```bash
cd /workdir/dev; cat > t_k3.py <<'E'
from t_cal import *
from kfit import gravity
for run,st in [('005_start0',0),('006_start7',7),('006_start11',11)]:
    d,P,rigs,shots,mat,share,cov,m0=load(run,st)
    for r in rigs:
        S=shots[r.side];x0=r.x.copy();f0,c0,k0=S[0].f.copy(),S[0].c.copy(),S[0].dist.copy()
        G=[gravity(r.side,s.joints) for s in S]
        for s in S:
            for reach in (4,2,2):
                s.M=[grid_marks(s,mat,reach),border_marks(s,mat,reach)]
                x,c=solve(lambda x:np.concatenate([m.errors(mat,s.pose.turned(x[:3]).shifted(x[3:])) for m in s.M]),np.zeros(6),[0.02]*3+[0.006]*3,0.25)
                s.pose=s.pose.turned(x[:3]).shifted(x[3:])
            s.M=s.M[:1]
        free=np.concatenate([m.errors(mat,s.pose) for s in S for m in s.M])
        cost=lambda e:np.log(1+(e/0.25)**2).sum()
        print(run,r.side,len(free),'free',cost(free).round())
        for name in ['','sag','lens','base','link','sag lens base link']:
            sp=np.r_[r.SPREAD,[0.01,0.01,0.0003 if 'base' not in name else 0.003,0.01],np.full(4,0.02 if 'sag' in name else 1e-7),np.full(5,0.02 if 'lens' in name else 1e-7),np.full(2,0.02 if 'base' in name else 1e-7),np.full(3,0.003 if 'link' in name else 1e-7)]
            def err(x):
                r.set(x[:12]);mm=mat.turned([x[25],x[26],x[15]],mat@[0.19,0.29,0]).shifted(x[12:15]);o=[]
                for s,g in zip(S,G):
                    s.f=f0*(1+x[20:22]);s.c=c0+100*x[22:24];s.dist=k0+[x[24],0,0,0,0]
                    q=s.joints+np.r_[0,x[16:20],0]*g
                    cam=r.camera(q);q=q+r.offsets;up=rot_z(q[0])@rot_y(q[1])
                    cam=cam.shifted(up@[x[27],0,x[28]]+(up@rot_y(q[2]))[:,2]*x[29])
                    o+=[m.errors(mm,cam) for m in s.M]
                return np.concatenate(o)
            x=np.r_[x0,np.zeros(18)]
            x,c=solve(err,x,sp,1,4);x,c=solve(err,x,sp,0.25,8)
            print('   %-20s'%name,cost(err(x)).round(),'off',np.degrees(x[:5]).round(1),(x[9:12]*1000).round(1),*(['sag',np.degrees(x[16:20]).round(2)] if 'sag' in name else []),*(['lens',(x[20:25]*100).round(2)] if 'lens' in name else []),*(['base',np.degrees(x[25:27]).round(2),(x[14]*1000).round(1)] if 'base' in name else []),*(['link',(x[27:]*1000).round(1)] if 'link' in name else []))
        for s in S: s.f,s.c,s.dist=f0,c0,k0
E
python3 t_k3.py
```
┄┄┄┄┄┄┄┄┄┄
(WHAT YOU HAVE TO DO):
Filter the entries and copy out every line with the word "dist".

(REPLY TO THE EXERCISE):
        S=shots[r.side];x0=r.x.copy();f0,c0,k0=S[0].f.copy(),S[0].c.copy(),S[0].dist.copy()
                    s.f=f0*(1+x[20:22]);s.c=c0+100*x[22:24];s.dist=k0+[x[24],0,0,0,0]
        for s in S: s.f,s.c,s.dist=f0,c0,k0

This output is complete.